Friday, September 20, 2013

Meandering Back Down Memory Lane

Abang asked me the other day, how can I be so patient with Adik when she is in her High-high-blue mode? I replied, I have dealt with Mom’s High-high-blue mode since I was born, and Adik has not reached Mom’s PhD level yet. I don’t know ever since I was old enough to be left alone and take care of Mom for short period, dad has trusted me to be able to handle Mom’s peculiarities. Adik being daddy’s pet back then is almost always with dad on location when he is shooting nearby, (if he were outstation, he would drag all of us of course), so I was left with Mummy. On most occasions Mom was healthy and aware, but there were occasions when I was left with Mom when she was not well. I still remember 9 year old me, trying to convince Mom she can’t go out of the house wearing nothing, and then trying to tell her actually Daddy said we are not to go out at all until dad comes home.

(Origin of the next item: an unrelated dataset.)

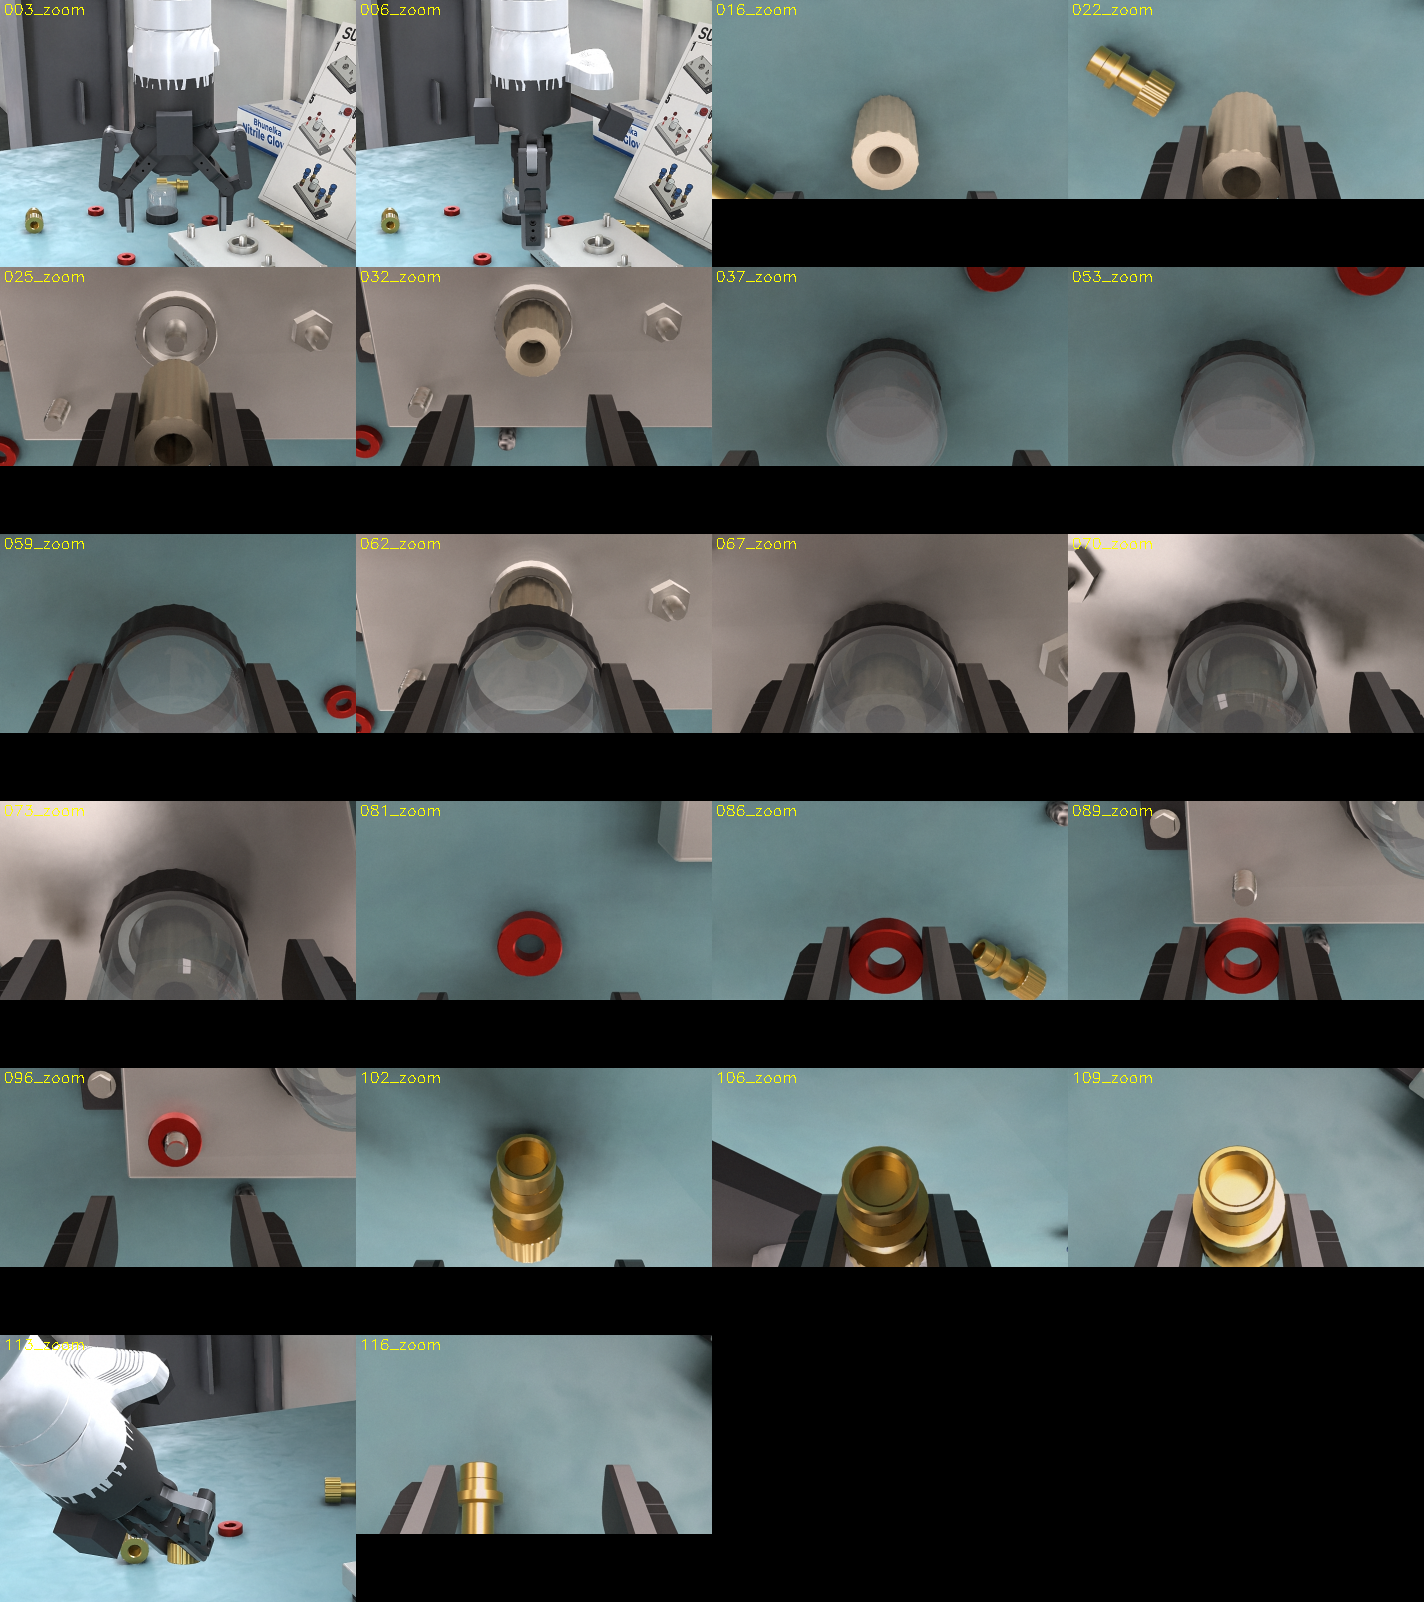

All my life, my first purpose was to look after Mom, then everything else. It comes to me like second nature that I don’t even have to shift behavior when Mom is sick, so when it came to Adik, even though she is harder to control because she is so much more stubborn than Mom, I don’t bat an eyelash. Whenever Mom was sick, she always prefer me to be there for her, maybe because she get so use to me being there, or maybe because I have a softer touch than Dad and Adik. It seems true with Adik now too, she prefers how I am with her when she is sick rather than Dad and Abang. I still remember when I went to university; I will call home every day, just to check that Mummy is ok, that all is fine at home. People in my residential college noticed this habit of mine and they were speculating if I have a boyfriend, one brave soul actually asked me directly, who was I calling every day. When I told her my mom, she looked at me incredulously.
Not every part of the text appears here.